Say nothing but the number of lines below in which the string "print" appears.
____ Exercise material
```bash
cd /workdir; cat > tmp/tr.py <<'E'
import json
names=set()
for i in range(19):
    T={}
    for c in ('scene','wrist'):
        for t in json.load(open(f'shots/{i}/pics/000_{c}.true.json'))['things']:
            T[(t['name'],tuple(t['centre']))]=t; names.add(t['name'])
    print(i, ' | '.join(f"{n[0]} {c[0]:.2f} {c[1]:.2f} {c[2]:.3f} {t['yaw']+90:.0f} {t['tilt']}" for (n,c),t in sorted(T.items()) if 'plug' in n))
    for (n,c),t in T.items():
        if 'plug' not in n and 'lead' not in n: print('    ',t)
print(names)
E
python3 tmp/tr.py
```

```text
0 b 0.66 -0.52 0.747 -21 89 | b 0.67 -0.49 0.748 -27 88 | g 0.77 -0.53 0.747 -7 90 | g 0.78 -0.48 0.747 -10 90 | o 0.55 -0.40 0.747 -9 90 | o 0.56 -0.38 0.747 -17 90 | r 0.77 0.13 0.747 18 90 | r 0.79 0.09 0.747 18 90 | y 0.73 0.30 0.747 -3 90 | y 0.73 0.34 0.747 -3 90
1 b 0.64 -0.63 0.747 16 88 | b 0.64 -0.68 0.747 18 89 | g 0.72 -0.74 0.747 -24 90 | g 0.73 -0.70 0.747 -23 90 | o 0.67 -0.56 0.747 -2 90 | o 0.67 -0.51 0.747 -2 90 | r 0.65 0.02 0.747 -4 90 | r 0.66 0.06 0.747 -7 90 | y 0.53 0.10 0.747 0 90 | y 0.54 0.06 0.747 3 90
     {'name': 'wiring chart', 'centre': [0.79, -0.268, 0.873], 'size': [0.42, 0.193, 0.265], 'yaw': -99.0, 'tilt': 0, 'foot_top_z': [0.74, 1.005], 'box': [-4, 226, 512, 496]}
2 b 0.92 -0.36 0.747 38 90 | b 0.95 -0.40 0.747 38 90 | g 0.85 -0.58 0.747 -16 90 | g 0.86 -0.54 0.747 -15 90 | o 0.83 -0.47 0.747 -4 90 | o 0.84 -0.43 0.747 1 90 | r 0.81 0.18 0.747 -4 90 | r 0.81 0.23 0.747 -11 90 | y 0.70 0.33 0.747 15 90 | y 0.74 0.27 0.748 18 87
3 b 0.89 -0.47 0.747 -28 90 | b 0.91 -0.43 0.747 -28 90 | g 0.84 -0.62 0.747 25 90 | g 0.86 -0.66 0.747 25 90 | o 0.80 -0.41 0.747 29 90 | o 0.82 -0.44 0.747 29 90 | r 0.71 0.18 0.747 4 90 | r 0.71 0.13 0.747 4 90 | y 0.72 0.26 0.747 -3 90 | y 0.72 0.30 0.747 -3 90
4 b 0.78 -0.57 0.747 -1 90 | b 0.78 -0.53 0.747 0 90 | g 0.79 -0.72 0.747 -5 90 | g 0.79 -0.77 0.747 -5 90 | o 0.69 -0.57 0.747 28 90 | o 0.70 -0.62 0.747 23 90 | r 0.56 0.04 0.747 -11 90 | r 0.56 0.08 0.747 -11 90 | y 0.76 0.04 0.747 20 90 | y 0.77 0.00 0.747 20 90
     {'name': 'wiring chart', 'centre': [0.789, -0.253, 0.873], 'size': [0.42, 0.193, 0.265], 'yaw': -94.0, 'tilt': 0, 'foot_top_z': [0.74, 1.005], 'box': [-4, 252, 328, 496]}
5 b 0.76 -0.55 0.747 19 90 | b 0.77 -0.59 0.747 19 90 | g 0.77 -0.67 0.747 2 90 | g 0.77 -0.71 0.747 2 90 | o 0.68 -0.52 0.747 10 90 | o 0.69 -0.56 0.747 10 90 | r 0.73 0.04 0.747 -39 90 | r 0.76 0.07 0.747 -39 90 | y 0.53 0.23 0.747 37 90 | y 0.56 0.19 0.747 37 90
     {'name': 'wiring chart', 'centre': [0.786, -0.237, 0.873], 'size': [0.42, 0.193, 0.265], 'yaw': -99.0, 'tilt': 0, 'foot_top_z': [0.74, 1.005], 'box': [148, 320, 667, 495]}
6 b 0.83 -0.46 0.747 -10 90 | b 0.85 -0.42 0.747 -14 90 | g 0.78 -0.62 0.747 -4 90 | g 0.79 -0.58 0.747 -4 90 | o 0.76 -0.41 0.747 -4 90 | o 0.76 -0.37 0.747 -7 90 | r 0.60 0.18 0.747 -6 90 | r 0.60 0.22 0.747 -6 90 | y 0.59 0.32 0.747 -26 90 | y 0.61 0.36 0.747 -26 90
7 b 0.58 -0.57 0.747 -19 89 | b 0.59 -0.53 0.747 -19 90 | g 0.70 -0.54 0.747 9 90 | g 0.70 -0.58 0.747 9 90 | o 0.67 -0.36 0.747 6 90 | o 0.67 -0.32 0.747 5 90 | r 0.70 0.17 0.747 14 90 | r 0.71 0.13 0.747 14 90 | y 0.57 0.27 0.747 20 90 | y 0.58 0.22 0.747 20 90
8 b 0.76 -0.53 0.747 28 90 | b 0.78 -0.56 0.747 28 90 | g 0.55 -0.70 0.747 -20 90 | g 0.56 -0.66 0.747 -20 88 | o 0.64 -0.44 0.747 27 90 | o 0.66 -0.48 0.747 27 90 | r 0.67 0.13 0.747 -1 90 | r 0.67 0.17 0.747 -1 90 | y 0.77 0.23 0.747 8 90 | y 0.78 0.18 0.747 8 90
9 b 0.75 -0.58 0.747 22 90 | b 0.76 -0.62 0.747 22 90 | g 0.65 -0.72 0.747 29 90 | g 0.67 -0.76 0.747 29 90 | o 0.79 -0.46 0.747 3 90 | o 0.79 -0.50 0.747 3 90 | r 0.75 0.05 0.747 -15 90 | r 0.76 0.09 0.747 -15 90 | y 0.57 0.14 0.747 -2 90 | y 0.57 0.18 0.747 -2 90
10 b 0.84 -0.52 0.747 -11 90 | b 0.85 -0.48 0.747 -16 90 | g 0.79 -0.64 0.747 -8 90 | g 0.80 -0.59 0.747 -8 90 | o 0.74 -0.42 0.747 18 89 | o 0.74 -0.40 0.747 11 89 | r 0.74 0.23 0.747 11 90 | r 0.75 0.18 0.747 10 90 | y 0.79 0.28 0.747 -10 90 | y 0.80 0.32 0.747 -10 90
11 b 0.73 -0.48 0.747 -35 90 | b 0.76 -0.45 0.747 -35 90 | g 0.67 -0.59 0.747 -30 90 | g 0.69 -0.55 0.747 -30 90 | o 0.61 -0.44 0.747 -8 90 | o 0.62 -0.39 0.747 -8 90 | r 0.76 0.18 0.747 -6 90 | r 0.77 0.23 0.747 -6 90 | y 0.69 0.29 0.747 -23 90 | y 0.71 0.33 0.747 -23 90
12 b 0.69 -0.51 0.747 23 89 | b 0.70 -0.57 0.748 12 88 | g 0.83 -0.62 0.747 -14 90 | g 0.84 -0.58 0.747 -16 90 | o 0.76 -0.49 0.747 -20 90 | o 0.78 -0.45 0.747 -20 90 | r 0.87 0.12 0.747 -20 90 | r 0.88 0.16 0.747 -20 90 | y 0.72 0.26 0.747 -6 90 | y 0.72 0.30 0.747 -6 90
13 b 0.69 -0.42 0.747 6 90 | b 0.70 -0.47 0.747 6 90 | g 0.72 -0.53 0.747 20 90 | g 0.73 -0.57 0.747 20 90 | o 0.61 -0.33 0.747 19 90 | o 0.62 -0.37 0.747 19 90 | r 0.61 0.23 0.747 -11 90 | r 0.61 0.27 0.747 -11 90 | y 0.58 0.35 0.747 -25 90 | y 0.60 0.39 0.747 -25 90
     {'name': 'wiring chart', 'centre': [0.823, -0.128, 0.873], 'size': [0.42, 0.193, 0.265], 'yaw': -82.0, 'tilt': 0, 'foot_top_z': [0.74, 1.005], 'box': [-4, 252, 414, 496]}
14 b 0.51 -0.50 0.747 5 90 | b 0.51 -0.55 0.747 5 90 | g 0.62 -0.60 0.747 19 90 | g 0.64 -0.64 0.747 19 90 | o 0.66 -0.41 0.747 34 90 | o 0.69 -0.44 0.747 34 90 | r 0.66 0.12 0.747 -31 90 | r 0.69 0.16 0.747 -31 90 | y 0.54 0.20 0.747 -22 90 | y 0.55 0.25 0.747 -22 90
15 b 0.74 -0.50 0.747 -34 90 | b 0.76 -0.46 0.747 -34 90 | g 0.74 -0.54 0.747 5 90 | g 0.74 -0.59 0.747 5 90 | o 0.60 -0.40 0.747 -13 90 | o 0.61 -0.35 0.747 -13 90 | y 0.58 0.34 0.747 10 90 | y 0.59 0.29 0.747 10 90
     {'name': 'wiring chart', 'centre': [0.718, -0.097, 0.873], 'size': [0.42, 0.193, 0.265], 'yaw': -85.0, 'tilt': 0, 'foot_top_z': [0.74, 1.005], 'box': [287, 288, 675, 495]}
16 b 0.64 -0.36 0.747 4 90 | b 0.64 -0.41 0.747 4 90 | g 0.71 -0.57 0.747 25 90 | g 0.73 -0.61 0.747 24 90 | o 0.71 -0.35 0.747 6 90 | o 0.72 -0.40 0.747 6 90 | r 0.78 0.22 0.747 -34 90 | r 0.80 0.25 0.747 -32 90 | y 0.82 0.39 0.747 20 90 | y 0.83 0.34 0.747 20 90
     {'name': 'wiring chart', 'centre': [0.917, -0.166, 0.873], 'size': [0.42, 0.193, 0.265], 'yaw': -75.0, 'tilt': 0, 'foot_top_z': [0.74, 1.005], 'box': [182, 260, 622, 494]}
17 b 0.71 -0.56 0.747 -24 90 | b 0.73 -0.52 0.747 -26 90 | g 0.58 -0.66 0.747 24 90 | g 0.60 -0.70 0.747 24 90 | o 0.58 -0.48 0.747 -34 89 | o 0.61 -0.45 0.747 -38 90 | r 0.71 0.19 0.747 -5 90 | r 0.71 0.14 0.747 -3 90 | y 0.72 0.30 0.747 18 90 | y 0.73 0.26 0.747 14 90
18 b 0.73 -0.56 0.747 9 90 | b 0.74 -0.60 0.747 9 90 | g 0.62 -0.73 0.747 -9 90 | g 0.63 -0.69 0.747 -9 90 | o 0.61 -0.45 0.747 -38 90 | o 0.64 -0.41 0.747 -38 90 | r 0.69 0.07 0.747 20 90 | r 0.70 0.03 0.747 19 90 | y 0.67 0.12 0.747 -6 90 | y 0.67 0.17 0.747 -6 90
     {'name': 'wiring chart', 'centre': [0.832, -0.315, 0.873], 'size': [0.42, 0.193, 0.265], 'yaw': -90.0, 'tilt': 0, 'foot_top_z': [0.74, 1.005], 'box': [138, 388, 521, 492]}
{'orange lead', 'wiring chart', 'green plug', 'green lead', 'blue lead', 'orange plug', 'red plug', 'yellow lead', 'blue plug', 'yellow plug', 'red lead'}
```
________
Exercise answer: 3